現代山形考〜藻が湖伝説〜


〇二   X教授の研究室

最終更新日:二〇二〇年九月一一日

最終更新日:2020年9月11日


水の記憶 ─ヤマガタダイカイギュウ─
草彅裕

1978年、山形県大江町地区を流れる最上川で発見された、ヤマガタダイカイギュウの化石。未来に残すべき貴重な資料として、現在は山形県立博物館の地下倉庫に保管されている。推定900万年間も、最上川の水底で眠り続けたという化石。その頭蓋骨の実物標本を撮影する機会に恵まれて以来、途方もない時の流れを数字や言葉だけでなく、写真によって視覚的に表現できないかと考えるようになった。

作品としての構想を巡らせ続け、遂には化石の発掘地を訪れ、プリントした写真を最上川に沈めて撮影した。かつて、ヤマガタダイカイギュウが息づいていた地に流れる風や水の音、日差しの暑さと水の冷たさ、生き物の気配、樹々や土のにおいを五感で感じシャッターを切る。一方、機械であるカメラは私の思いや感覚を切断し、光学的現象の結果として、ただそこにある光と影を定着させようとする。しかし、その写真は私が博物館でライティング、撮影したプリントの複写でもある。複製と実物、主観と客観、記録と記憶。対照的な複数のレイヤーの重なりを通し、写すことができない身体的なリアリティーを写真に込めようと試みた。

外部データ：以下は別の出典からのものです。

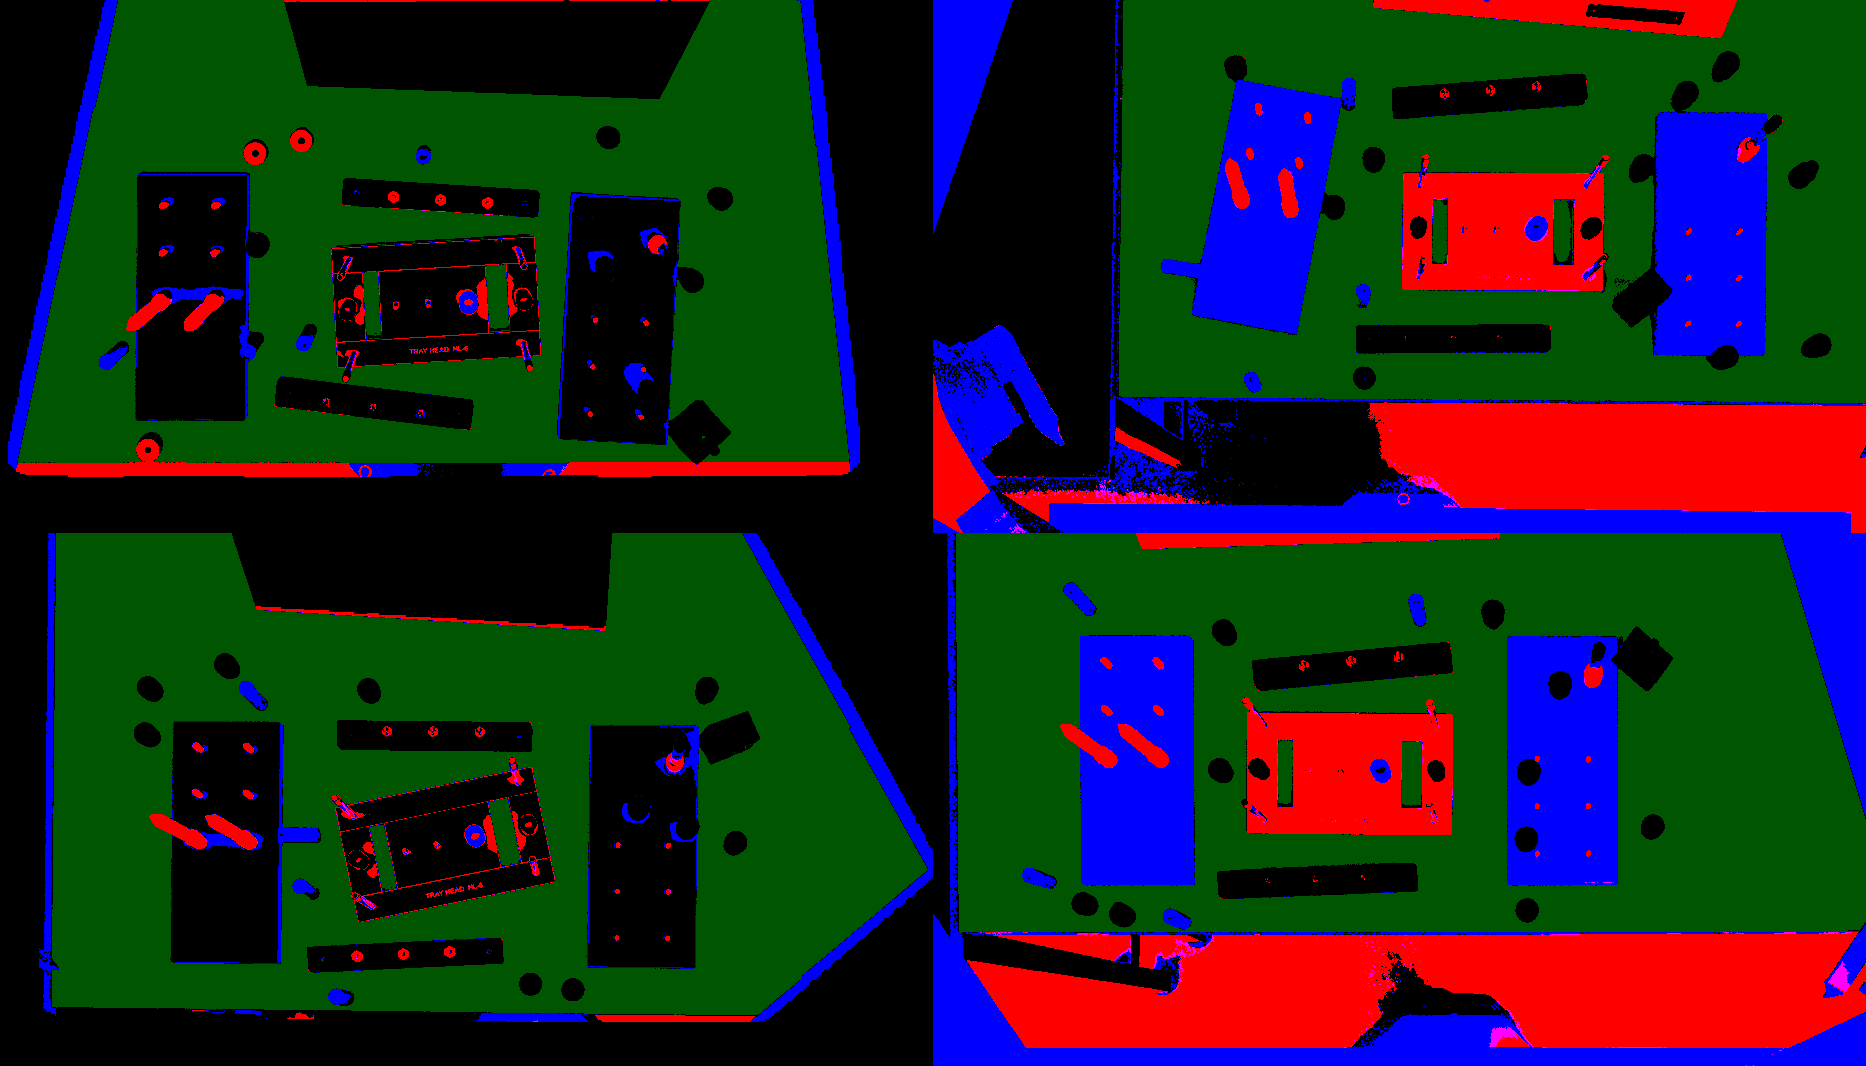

水のゆらめきと太陽の輝き、川底の砂とプリントの粒子が、ヤマガタダイカイギュウの造形と交わる瞬間。写真として発見された新たな光の化石を採集し、最上川の悠久なる「水の記憶」を可視化する。


02-3-a1~5  草彅裕《水の記憶 ─ヤマガタダイカイギュウ─》


草彅裕(Yu Kusanagi)

秋田県出身、東北芸術工科大学大学院芸術工学研究科修了。主な受賞として、2019年「キヤノン SHINES」入選(梶川由紀選)、2010年「キヤノン 写真新世紀」佳作(蜷川実花選)、2007年「コニカミノルタ フォト・プレミオ」入賞、2005年「APA公募展」文部科学大臣奨励賞。主な個展として、2007年「arkhē~水と太陽~」コニカミノルタプラザ(東京)、2016年「SNOW」コニカミノルタプラザ(東京)、2018年「ACID WATER ─流転の水系─」キヤノンギャラリー(東京・大阪・愛知)、「水の粒子」Cyg art gallery(岩手)、2019年「流転の水系」仙北市立角館町平福記念美術館 (秋田)など。主なグループ展として、2014年「ネイチャー・イン・トーキョー」KYOTOGRAPHIE 国際写真フェスティバル 有斐斎弘道館(京都)、2018年「夜と美術」秋田県立美術館(秋田)、2019年「The Narrative of the Shore」CASE Space Revolution(タイ・バンコク)。写真集として、2016年『SNOW』(FOIL出版)がある。
web:https://yu-kusanagi.com/


作品データ


02-3-a1~5  草彅裕《水の記憶 ─ヤマガタダイカイギュウ─》

2020/インクジェットプリント/103.2×157cm(1点)/72.8×103.2cm(2点)/51.×72.8cm(2点)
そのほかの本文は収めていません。